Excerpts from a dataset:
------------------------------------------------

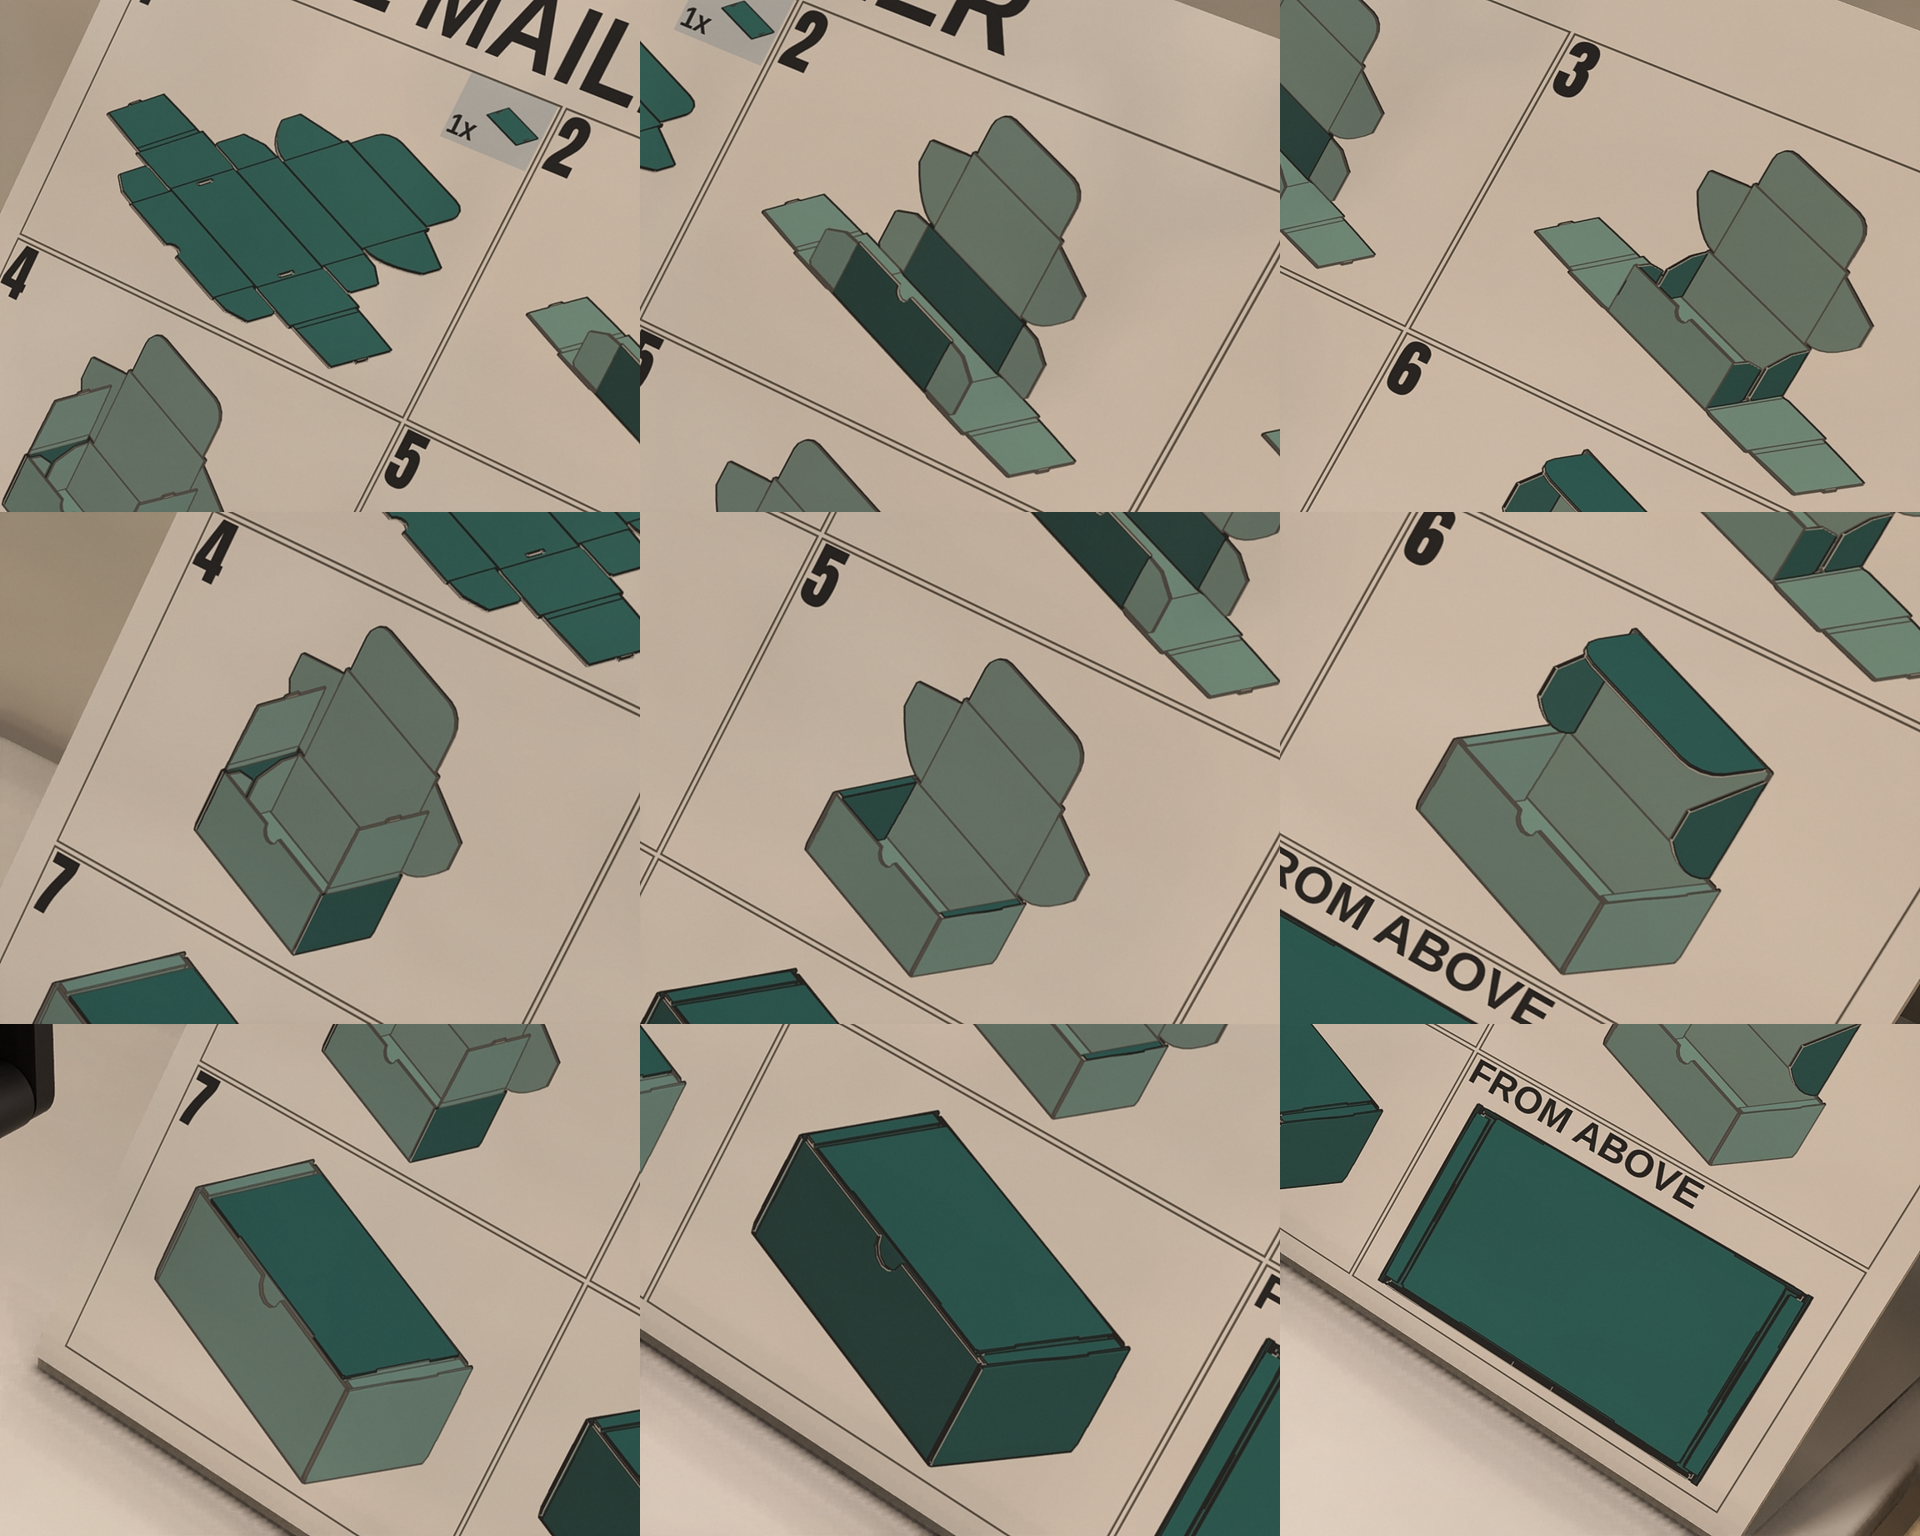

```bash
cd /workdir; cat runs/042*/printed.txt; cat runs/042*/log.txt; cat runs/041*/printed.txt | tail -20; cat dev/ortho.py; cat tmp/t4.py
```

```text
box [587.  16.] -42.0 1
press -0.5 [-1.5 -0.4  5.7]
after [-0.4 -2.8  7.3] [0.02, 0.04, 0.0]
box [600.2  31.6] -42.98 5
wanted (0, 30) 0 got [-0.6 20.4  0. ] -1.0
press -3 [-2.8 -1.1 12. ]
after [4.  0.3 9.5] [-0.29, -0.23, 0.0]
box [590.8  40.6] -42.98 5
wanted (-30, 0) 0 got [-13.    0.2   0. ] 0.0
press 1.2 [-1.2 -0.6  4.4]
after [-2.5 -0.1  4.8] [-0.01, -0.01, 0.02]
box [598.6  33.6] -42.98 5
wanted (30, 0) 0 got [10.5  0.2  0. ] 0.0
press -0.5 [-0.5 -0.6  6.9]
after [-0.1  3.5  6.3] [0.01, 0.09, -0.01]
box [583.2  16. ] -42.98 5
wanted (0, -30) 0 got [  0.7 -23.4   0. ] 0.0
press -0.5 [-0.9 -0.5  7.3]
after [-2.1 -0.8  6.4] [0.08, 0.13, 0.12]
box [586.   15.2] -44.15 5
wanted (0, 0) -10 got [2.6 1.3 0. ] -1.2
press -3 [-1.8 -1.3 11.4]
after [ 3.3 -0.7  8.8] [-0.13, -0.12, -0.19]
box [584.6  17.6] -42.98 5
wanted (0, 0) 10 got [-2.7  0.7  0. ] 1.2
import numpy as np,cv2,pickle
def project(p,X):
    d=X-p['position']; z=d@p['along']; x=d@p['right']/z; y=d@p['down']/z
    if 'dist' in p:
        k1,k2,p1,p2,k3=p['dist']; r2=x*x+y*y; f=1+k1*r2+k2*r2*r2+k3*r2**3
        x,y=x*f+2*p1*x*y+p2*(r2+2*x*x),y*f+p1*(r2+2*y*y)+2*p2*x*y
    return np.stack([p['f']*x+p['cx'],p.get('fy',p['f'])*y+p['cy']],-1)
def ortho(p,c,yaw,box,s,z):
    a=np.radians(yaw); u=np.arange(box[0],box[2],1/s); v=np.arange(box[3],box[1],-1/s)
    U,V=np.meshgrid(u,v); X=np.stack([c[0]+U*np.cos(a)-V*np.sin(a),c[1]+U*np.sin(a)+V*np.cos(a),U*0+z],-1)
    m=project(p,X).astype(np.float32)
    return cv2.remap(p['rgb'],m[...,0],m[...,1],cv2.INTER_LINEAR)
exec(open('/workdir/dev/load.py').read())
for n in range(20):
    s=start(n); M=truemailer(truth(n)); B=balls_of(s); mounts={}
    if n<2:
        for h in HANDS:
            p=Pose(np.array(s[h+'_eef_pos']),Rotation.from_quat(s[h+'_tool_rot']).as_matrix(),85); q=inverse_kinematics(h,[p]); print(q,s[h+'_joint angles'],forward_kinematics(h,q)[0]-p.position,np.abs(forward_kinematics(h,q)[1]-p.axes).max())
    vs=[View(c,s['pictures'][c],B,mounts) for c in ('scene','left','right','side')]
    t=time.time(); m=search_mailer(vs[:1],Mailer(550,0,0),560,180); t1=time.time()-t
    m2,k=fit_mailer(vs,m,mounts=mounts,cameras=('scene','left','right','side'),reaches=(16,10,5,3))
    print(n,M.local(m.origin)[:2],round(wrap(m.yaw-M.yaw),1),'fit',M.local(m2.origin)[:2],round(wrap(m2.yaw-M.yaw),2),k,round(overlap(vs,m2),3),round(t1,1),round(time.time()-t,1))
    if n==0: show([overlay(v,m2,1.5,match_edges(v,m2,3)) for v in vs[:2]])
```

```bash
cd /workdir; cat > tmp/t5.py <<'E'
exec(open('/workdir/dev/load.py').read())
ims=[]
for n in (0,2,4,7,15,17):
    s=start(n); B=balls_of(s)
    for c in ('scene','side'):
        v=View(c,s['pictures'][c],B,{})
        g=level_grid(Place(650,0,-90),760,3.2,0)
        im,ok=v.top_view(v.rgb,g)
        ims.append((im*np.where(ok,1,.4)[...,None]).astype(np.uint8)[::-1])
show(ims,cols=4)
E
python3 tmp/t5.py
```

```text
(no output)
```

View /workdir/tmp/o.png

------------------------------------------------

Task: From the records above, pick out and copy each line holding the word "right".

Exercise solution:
    d=X-p['position']; z=d@p['along']; x=d@p['right']/z; y=d@p['down']/z
    vs=[View(c,s['pictures'][c],B,mounts) for c in ('scene','left','right','side')]
    m2,k=fit_mailer(vs,m,mounts=mounts,cameras=('scene','left','right','side'),reaches=(16,10,5,3))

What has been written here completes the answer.